Da CSU, há duas outras pretensões sobre a mesa: a de chefiar o Ministério da Agricultura, colocada quase como uma questão inegociável face a eventuais pretensões dos Verdes no mesmo sentido; e a de chefiar o Ministério dos Assuntos Sociais, com uma agenda em grande parte preenchida pela questão da habitação.
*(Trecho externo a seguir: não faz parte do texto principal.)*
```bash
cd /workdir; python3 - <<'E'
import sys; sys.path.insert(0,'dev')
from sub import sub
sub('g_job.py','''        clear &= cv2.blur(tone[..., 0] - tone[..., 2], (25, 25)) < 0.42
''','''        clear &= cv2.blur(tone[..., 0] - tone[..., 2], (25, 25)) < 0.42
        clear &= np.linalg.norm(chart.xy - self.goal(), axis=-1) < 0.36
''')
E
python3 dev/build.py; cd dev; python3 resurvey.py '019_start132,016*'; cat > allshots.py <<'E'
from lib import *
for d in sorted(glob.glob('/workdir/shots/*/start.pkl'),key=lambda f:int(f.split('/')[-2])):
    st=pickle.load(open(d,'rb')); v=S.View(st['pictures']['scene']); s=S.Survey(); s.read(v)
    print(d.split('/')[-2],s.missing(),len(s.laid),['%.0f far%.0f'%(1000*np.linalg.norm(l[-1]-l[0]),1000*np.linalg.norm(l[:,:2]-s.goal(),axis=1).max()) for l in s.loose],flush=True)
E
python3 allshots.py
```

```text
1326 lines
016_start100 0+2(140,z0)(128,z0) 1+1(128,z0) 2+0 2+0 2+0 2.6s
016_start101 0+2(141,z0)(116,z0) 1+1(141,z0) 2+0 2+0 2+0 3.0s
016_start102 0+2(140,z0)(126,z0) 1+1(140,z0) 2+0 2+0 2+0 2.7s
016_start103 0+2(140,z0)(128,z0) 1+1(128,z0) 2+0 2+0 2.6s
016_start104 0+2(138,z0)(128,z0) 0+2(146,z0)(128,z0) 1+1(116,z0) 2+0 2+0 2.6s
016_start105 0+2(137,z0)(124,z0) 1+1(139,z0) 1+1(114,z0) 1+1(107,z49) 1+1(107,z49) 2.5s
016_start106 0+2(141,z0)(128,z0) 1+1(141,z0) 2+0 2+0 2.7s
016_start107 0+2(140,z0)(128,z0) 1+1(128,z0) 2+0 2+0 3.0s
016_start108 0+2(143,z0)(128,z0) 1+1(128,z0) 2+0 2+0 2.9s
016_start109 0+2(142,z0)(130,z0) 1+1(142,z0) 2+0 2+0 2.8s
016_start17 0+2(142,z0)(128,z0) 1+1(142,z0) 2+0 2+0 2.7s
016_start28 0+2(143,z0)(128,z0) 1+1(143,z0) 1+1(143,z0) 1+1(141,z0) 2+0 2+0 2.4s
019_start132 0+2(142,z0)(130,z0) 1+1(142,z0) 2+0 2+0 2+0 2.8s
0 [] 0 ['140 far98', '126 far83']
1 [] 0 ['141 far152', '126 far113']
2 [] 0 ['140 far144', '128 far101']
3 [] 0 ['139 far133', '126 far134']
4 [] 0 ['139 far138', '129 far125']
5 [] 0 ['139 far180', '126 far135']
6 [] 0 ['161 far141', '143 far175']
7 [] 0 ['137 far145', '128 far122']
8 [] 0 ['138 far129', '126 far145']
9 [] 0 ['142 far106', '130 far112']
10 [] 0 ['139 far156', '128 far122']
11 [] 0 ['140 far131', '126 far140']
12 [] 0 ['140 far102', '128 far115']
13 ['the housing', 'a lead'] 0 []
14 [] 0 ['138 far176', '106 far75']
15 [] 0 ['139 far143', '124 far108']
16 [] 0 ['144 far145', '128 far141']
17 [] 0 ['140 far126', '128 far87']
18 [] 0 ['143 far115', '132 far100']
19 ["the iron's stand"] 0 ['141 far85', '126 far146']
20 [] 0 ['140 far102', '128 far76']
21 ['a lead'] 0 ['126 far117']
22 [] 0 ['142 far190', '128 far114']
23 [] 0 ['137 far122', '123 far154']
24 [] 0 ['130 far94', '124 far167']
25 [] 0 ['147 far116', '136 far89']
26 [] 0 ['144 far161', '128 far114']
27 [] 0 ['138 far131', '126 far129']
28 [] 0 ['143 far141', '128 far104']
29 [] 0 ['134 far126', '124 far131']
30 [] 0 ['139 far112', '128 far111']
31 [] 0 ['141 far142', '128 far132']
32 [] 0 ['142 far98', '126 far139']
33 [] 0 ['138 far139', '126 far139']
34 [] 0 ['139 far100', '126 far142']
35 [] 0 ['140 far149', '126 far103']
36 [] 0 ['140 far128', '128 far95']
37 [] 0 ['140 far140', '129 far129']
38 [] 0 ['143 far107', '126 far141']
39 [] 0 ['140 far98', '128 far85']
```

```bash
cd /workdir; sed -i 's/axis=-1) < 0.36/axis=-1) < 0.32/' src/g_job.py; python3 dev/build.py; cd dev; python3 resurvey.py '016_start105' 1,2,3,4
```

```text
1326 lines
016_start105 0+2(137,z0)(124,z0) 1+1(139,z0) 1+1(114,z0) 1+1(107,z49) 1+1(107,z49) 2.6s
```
Ilse Aigner poderia ser o nome social-cristão para uma destas duas pastas, com a vantagem de preencher com uma mulher mais um posto desse Governo que, Merkel dixit, deverá ter uma composição de género rigorosamente equilibrada.

A pasta da Educação tem sido objecto de evidente interesse dos liberais, que prometeram reabilitar o sistema educativo, até ao ponto de criar na Alemanha "o melhor ensino do mundo".

Pasta                              Quem a quer

Negócios Estrangeiros               Cem Özdemir (Verdes)
                                               Katrin Göring-Eckardt (Verdes)

Assuntos Sociais                        Katrin Göring-Eckardt (Verdes)
                                                Horst Seehofer (CSU)
                                                Ilse Aigner (CSU)

Administração Interna                CSU
                                                De Maizière (CDU)

Defesa                                       Ursula von der Leyen

Finanças                                    Peter Altmaier (CDU)
                                                Christian Lindner (FDP)

Educação                                   FDP

Ambiente                                   Verdes

Saúde                                        Hermann Gröhe (CDU)

Agricultura                                 Ilse Aigner (CSU)

Os Verdes, provavelmente excluídos do Ministério da Agricultura pelas pretensões social-cristãs, ficariam necessariamente com o Ministério do Ambiente. Trata-se porém de uma fraca consolação, porque esse Ministério se encontra em parte decisvia esvaziado de competências, depois de lhe ter sido retirada pelo anterior vice-chanceler social-democrata, Sigmar Gabriel, a autoridade sobre o pelouro da energia (entregue ao Ministério da Economia).

As pastas mais apetecíveis a que os Verdes podem ainda aspirar são o Ministério da Assuntos Sociais (que mais uma vez disputariam à CSU) e, principalmente, o Ministério dos Negócios Estrangeiros.

Os Assuntos Sociais seriam, em qualquer Governo com participação social-democrata, uma coutada do SPD, como o foram no anterior Governo de "Grande Coligação", CDU-SDP. Mas, num Governo sem SPD os Verdes têm uma oportunidade única de ocupar essa pasta.

Os Negócios Estrangeiros estavam também, no Governo anterior, entregues ao SPD. Os Verdes há muito que se despiram da sua retórica pacifista e anti-NATO: já na coligação SPD-Verdes tinham ocupado essa pasta, com a pessoa do seu histórico líder Joschka Fischer, e fizeram as guerras que a NATO tinha em agenda.

Para qualquer das duas pastas, admite-se que a pessoa a propor pelos Verdes possa ser Katrin Göring-Eckardt, uma estrela em ascensão na hierarquia partidária. Especificamente para o Ministério dos Negócios Estrangeiros (Auswärtiges Amt), poderia ser o chefe do partido, Cem Özdemir, o nome proposto pelos Verdes.